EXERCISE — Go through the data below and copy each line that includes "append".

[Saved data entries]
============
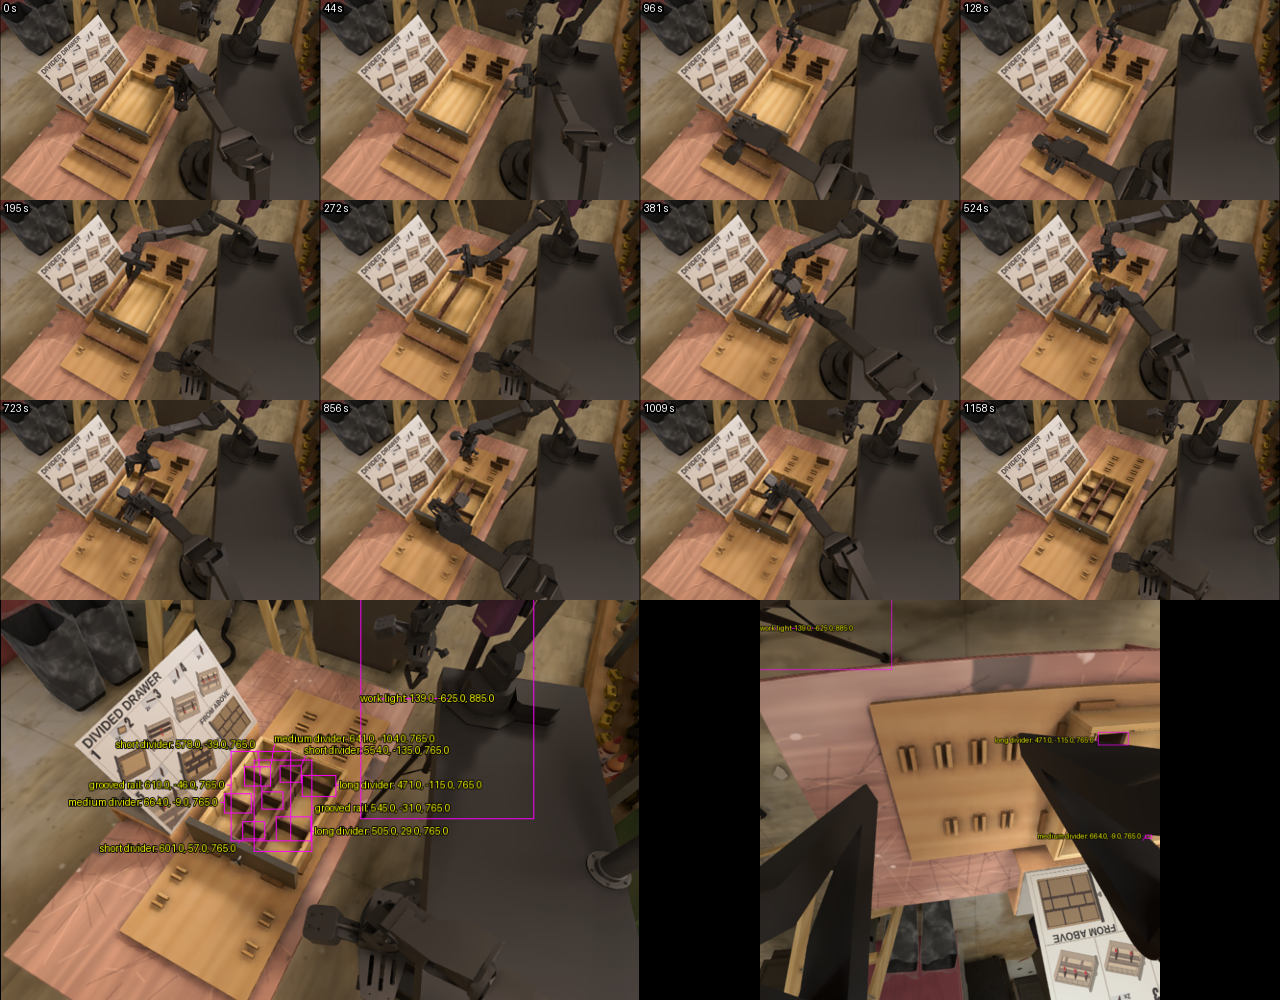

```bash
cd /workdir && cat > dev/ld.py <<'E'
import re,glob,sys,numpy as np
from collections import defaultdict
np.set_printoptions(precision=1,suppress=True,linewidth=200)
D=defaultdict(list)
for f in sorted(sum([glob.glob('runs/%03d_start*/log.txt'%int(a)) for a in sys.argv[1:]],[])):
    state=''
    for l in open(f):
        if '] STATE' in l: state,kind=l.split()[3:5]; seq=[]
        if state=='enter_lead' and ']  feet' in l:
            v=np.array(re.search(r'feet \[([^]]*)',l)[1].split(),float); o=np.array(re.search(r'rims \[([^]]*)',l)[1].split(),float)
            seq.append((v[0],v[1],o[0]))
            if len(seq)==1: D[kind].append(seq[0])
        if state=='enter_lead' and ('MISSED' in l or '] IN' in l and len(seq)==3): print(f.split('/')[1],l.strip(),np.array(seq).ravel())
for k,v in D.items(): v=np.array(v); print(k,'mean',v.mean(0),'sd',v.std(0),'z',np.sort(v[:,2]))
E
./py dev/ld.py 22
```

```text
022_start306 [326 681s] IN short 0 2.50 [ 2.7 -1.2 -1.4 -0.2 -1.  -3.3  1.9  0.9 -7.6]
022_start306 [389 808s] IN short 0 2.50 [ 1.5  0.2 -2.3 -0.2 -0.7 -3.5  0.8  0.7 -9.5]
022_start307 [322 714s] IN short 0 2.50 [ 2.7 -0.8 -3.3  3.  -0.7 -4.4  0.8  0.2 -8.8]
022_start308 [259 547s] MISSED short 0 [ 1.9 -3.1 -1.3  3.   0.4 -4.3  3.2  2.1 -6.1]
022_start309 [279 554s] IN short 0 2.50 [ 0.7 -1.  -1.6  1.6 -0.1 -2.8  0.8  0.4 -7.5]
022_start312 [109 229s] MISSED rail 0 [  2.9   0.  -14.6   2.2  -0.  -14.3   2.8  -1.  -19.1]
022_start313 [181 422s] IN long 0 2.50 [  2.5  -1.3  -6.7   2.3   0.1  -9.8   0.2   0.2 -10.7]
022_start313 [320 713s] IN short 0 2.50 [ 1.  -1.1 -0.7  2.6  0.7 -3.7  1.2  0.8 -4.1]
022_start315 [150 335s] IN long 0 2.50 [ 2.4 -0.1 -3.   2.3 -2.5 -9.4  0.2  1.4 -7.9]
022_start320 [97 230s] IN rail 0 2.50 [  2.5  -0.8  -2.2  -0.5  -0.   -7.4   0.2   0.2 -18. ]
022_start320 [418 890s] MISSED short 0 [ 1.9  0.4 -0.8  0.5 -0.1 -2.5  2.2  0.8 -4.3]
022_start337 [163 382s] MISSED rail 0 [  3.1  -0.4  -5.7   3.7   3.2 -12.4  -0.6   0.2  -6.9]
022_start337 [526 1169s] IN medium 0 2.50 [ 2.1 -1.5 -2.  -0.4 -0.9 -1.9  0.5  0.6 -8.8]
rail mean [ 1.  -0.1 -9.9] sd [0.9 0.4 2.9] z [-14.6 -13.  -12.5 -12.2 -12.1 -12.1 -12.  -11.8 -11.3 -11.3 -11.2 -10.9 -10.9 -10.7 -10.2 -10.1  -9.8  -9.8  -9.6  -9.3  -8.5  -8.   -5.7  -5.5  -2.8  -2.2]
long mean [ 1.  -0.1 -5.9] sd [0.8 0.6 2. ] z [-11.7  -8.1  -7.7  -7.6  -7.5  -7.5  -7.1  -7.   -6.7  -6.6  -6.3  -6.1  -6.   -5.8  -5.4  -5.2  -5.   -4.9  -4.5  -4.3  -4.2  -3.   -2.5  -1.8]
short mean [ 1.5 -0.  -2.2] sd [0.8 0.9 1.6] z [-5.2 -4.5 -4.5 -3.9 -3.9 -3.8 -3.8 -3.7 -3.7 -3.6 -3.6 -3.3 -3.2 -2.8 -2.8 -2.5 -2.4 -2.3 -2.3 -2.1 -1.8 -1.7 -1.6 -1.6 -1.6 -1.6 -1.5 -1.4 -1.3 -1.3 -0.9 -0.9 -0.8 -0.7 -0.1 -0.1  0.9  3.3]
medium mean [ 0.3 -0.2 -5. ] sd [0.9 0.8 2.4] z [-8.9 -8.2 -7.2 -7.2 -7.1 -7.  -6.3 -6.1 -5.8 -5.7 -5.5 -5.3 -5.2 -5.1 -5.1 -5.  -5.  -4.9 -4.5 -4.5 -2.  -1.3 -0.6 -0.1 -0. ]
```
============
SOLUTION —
            seq.append((v[0],v[1],o[0]))
            if len(seq)==1: D[kind].append(seq[0])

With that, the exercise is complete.